Гадать долго не пришлось. Добрыня медленно вышел из-за стойки и, жестом позвав Лизавету за собой, потопал к дальнему концу зала. Там был проход в узкий, тёмный коридор, с одинаковыми дверями по обе стороны. Они прошли мимо одной, второй, третьей, четвёртой — Лизавете даже начало казаться, что коридор будет бесконечным — и, наконец, остановились. Добрыня достал из кармана фартука массивную связку ключей, отцепил один и протянул ей:
— Вот, твоя комната будет. Не хоромы, конечно, но уж что есть.
— Я уверена, она замечательная, — улыбнулась Лизавета. — Спасибо.
Она действительно была благодарна: за крышу над головой, за радушный приём, за добрые слова о её отце, которого она любила, несмотря на случившееся. Здесь, в этом неуютном коридоре, стоя рядом с возвышавшимся над ней Добрыней Лизавета и впрямь поверила, что всё может хорошо закончиться.
Добрыня, будто почувствовав её искренность, мягко улыбнулся:
— Да не за что. Ты, как обустроишься, приходи. Накормим ещё.
Лизавета проводила взглядом грузную фигуру и лишь затем вставила ключ в замочную скважину. Повернулся он легко, с громким щелчком: пускай двор и выглядел небогато, но за порядком тут явно следили. Лизавета улыбнулась, представив, как Добрыня по утрам смазывает петли, подметает полы и смахивает веничком из перьев пыль, и сильнее толкнула дверь.

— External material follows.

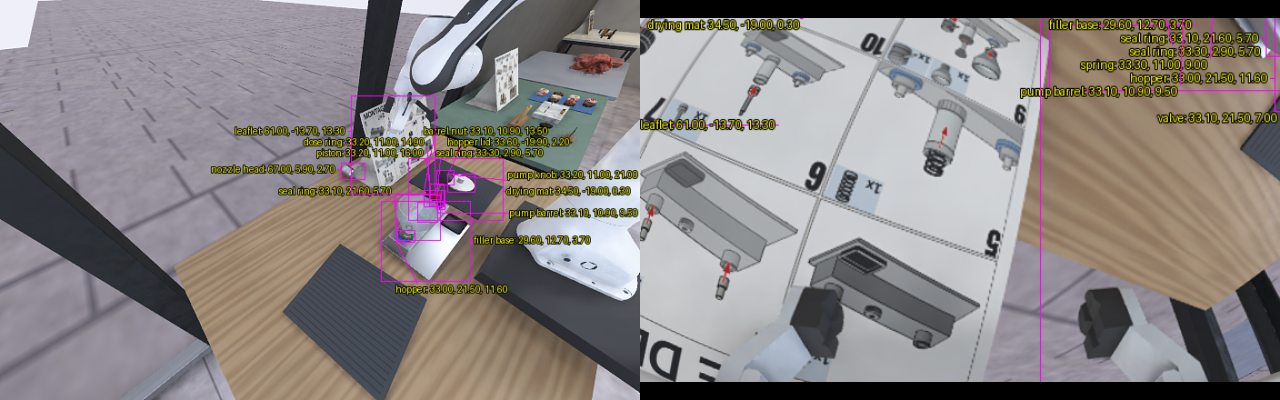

Как она и предчувствовала, комната была обставлена бедно. У одной стены стояла односпальная кровать, у другой — небольшой, чуть облупившийся шкаф. Был ещё стол, на котором кто-то предусмотрительно оставил чернильницу, заточенное перо и пару листов бумаги. Правда, чернила в баночке давно и безнадёжно засохли.
Оставшись одна, Лизавета тяжело опустилась на кровать. Она сильно прогнулась под её весом, но, к чести Добрыни, не скрипнула. Лизавета прикрыла глаза.
Стоило смежить веки, и перед ними замелькали образы прожитого дня: испуганный окрик отца, улыбчивый Лад, хмурая Ольга, суровый только на вид Добрыня — и водяной. Конечно, нечисти Лизавета не встречала, но представила его ярко, в деталях. Перед внутренним взглядом так и встал толстый старикан с длинной бородой, круглым носом и пронизывающим взглядом неприятных, маленьких глаз. Лизавета невольно поёжилась.
Нет, оставаться одной ей решительно было нельзя.